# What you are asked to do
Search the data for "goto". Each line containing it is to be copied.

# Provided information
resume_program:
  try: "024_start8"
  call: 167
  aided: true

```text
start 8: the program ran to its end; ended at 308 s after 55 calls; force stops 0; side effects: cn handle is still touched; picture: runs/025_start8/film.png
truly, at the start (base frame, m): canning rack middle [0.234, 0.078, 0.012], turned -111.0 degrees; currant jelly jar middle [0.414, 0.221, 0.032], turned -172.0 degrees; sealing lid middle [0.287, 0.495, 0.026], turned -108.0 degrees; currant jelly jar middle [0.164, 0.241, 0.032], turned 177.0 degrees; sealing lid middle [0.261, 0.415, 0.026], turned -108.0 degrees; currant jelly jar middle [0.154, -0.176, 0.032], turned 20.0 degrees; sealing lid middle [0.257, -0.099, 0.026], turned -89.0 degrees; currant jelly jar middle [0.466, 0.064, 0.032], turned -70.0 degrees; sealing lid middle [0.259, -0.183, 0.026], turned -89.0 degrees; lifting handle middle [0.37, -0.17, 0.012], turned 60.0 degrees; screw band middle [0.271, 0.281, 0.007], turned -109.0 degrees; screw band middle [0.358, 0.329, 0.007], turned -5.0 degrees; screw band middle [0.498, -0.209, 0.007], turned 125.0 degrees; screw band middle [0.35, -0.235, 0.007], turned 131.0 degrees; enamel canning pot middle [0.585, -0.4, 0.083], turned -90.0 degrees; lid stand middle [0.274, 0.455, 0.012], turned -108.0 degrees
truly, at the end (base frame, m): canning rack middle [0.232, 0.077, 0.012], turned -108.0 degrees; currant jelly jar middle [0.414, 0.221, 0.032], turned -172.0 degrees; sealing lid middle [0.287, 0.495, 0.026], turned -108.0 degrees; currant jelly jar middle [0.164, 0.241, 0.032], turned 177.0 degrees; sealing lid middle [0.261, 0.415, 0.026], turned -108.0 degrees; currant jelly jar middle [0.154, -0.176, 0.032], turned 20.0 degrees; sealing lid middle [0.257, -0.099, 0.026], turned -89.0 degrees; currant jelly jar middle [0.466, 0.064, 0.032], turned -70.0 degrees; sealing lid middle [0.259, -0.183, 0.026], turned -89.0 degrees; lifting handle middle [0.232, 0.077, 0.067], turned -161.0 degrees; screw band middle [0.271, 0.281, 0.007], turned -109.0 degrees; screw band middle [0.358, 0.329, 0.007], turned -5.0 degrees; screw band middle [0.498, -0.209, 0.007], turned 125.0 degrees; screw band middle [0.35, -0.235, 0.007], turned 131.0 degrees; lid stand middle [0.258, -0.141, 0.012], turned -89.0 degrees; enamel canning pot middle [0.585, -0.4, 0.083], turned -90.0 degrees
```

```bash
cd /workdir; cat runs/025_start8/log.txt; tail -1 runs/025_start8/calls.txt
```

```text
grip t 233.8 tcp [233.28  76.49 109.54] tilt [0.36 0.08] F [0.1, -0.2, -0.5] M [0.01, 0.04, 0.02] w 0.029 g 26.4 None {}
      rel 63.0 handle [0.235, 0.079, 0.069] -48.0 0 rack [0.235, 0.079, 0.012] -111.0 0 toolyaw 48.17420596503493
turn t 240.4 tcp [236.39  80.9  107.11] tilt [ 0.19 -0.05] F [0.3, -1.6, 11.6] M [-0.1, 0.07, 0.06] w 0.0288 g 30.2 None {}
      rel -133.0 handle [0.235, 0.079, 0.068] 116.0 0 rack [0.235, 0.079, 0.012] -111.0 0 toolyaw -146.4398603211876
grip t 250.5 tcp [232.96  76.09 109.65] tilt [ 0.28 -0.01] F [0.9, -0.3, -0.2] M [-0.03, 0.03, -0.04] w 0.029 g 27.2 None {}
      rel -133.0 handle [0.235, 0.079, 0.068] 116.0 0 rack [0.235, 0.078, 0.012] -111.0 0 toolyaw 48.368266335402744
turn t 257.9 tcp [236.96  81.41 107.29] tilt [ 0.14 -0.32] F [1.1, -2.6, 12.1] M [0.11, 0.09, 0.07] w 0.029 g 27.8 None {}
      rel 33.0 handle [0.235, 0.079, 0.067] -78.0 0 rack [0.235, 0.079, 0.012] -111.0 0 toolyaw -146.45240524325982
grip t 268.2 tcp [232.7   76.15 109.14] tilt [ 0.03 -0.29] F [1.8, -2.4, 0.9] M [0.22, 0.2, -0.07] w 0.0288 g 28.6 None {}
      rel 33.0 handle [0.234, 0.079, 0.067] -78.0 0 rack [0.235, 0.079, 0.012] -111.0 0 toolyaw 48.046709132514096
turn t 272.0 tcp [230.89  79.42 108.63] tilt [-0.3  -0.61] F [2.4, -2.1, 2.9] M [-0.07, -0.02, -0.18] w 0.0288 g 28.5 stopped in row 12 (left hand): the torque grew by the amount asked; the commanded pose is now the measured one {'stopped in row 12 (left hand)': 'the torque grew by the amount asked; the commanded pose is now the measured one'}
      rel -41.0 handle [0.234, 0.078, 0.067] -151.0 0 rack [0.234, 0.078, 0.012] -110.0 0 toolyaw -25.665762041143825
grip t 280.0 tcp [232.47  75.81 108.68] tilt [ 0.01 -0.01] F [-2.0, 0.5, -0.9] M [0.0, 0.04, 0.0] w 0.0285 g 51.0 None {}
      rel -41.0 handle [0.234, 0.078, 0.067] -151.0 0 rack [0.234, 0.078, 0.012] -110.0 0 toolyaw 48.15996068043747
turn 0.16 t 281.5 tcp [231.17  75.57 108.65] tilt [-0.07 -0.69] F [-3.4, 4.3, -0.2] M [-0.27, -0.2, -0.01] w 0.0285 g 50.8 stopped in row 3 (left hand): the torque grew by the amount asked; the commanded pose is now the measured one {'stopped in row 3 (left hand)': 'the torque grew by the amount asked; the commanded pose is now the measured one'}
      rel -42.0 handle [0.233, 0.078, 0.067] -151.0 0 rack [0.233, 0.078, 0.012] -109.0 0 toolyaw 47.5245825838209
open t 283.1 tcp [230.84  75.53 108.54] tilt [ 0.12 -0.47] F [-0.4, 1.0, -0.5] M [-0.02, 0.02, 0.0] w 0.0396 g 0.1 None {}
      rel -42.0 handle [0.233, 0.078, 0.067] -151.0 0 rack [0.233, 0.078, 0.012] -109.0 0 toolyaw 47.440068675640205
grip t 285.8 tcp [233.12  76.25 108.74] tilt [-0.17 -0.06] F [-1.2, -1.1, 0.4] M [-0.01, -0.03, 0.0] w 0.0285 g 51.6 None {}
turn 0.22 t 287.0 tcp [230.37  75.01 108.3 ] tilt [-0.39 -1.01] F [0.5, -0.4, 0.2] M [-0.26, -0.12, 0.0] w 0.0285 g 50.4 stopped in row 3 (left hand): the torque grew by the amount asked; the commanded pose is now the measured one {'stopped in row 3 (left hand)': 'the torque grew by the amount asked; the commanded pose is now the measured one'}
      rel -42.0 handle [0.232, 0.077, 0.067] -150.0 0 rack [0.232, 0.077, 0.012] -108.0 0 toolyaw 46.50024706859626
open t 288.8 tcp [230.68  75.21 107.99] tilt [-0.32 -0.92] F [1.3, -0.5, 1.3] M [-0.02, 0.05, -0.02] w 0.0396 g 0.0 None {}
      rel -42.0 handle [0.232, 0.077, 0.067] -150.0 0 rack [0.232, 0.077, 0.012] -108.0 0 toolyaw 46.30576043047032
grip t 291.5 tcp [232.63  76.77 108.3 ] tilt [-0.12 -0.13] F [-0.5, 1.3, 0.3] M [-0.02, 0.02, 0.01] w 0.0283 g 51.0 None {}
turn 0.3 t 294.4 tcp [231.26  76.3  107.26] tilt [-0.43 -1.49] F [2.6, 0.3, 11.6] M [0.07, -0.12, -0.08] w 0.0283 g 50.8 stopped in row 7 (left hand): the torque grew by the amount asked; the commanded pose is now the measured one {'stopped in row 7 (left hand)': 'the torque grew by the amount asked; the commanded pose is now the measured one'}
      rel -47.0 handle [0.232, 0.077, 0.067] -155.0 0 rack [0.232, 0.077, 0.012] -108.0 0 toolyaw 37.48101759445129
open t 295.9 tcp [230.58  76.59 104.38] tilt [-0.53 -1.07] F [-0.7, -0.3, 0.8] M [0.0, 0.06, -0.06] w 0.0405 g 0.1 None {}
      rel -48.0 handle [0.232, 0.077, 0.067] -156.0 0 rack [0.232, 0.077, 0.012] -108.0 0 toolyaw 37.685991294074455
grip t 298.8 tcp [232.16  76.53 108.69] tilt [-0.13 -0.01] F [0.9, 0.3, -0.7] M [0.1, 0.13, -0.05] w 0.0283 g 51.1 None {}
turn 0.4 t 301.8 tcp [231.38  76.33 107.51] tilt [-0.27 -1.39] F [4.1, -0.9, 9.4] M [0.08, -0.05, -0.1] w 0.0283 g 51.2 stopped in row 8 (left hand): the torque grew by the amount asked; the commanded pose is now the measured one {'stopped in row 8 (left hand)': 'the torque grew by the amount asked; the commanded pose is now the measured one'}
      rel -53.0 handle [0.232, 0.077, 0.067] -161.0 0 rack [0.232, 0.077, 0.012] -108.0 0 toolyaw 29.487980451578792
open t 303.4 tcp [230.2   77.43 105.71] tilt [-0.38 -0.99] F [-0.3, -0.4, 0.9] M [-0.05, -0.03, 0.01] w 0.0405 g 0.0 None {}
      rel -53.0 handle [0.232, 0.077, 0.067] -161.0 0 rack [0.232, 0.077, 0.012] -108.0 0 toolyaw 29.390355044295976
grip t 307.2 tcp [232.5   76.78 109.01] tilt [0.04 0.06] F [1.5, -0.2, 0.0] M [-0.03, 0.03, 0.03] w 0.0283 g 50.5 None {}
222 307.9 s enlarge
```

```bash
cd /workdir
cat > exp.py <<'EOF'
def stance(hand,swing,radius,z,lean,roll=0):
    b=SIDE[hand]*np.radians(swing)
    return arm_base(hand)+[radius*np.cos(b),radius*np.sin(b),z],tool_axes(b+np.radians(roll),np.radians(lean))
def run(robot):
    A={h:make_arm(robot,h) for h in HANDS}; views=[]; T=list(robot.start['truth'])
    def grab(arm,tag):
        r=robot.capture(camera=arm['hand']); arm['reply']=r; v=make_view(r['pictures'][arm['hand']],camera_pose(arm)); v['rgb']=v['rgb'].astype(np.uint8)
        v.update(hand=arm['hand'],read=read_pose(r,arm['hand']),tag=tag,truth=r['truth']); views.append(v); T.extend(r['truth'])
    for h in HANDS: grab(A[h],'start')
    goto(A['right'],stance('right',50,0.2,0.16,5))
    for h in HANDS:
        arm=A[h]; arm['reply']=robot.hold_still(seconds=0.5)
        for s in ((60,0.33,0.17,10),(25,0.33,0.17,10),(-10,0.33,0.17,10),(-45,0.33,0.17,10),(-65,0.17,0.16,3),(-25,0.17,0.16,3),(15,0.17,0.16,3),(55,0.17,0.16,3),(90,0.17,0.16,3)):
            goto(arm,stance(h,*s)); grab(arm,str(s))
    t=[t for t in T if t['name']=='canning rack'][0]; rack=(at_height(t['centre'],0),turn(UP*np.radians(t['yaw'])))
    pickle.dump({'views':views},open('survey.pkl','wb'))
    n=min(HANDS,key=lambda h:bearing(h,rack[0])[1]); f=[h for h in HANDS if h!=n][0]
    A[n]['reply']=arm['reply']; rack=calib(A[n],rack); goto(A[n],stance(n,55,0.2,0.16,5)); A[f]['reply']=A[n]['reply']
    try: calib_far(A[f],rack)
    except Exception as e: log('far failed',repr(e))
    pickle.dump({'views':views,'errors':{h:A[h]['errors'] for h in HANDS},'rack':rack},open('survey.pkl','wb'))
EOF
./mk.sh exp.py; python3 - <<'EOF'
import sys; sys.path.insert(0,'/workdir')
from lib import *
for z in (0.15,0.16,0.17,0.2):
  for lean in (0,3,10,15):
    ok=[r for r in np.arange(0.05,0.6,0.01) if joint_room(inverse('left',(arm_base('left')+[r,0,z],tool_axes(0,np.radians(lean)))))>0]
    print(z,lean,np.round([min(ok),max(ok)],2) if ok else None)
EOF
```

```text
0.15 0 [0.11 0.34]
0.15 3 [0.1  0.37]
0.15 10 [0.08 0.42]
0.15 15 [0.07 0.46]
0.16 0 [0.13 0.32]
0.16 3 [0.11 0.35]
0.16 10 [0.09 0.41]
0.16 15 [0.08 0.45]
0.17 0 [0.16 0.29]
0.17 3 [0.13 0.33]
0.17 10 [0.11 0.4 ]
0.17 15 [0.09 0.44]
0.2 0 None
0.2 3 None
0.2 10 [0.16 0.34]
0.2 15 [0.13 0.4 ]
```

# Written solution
    goto(A['right'],stance('right',50,0.2,0.16,5))
            goto(arm,stance(h,*s)); grab(arm,str(s))
    A[n]['reply']=arm['reply']; rack=calib(A[n],rack); goto(A[n],stance(n,55,0.2,0.16,5)); A[f]['reply']=A[n]['reply']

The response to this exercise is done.